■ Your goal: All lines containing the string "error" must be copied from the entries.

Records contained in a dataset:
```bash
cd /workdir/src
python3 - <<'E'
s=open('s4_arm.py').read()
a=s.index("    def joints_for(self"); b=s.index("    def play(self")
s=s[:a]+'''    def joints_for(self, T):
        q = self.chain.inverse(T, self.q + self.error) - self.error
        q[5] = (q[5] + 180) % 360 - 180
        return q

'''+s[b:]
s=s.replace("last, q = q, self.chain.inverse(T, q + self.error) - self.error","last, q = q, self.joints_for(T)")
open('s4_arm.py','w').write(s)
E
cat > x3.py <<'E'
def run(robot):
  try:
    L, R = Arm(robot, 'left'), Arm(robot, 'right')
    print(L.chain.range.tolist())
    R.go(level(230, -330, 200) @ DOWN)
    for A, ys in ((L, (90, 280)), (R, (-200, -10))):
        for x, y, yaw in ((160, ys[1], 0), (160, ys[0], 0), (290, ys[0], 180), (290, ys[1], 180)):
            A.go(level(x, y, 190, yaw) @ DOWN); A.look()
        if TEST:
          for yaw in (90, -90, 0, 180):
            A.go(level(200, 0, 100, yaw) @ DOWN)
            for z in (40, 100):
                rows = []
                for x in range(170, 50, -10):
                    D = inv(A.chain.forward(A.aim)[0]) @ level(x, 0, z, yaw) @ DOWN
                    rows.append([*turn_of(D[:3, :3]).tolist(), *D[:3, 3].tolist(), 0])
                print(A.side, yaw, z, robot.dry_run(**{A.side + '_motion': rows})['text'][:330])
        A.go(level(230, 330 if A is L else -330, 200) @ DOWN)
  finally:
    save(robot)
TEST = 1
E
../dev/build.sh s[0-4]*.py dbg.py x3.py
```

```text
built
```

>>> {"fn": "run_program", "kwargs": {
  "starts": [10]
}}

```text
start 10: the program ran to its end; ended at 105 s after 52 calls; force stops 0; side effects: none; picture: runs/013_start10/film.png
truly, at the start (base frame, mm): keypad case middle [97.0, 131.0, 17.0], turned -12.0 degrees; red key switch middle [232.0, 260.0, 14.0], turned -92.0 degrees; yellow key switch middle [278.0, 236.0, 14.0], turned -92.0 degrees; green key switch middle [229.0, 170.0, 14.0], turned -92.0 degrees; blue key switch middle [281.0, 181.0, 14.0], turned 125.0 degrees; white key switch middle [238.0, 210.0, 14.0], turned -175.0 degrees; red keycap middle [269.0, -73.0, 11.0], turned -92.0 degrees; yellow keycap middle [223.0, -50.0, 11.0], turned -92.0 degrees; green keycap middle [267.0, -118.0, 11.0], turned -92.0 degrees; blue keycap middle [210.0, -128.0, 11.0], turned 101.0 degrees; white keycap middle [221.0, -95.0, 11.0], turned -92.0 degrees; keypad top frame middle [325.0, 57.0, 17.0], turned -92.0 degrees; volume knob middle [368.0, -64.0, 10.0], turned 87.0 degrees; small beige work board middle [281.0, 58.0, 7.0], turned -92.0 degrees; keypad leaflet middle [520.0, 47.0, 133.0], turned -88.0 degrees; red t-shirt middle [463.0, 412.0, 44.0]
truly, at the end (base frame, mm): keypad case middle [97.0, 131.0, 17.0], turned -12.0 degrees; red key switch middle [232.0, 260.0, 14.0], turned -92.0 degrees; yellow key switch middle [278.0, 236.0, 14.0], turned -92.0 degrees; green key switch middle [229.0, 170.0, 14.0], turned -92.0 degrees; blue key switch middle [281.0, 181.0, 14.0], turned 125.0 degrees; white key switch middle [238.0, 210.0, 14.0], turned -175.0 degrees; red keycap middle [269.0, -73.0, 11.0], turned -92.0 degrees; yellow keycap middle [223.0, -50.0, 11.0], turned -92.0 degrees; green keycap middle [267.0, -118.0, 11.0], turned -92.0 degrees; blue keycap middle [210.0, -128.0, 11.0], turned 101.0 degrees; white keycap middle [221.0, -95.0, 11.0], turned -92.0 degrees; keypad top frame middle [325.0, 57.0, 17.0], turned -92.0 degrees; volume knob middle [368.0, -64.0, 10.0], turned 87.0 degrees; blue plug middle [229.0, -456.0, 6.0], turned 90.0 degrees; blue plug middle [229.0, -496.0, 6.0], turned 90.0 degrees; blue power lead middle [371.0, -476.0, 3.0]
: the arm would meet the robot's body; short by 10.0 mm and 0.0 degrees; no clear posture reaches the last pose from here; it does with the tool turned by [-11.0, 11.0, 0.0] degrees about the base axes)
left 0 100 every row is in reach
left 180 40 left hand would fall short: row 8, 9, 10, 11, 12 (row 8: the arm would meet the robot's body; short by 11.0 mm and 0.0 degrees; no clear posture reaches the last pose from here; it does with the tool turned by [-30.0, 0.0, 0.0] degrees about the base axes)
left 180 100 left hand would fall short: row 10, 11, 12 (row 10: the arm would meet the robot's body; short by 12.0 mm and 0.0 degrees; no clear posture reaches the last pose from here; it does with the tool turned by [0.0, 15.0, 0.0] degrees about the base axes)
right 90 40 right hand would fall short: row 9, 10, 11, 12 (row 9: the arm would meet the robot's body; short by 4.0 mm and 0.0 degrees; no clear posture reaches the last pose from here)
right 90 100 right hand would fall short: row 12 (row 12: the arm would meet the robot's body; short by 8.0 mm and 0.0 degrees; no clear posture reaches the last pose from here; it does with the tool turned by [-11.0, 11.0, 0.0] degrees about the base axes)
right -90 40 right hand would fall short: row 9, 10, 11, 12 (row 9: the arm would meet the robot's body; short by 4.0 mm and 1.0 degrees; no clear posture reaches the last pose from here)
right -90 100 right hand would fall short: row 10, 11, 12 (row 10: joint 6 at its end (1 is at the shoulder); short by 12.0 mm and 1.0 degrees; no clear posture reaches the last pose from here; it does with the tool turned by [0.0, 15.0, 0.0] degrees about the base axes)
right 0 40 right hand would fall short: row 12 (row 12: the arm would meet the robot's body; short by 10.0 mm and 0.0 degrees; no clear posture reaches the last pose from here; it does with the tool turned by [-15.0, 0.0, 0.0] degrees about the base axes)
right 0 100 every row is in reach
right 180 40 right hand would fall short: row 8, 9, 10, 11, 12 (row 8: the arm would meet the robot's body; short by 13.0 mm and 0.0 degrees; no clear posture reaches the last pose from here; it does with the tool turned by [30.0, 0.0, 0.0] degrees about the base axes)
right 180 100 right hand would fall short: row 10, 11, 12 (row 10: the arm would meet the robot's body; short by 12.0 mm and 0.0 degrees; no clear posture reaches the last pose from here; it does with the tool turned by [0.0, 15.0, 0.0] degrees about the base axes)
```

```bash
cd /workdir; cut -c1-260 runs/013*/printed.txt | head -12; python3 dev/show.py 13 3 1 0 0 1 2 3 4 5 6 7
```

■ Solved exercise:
        q = self.chain.inverse(T, self.q + self.error) - self.error
s=s.replace("last, q = q, self.chain.inverse(T, q + self.error) - self.error","last, q = q, self.joints_for(T)")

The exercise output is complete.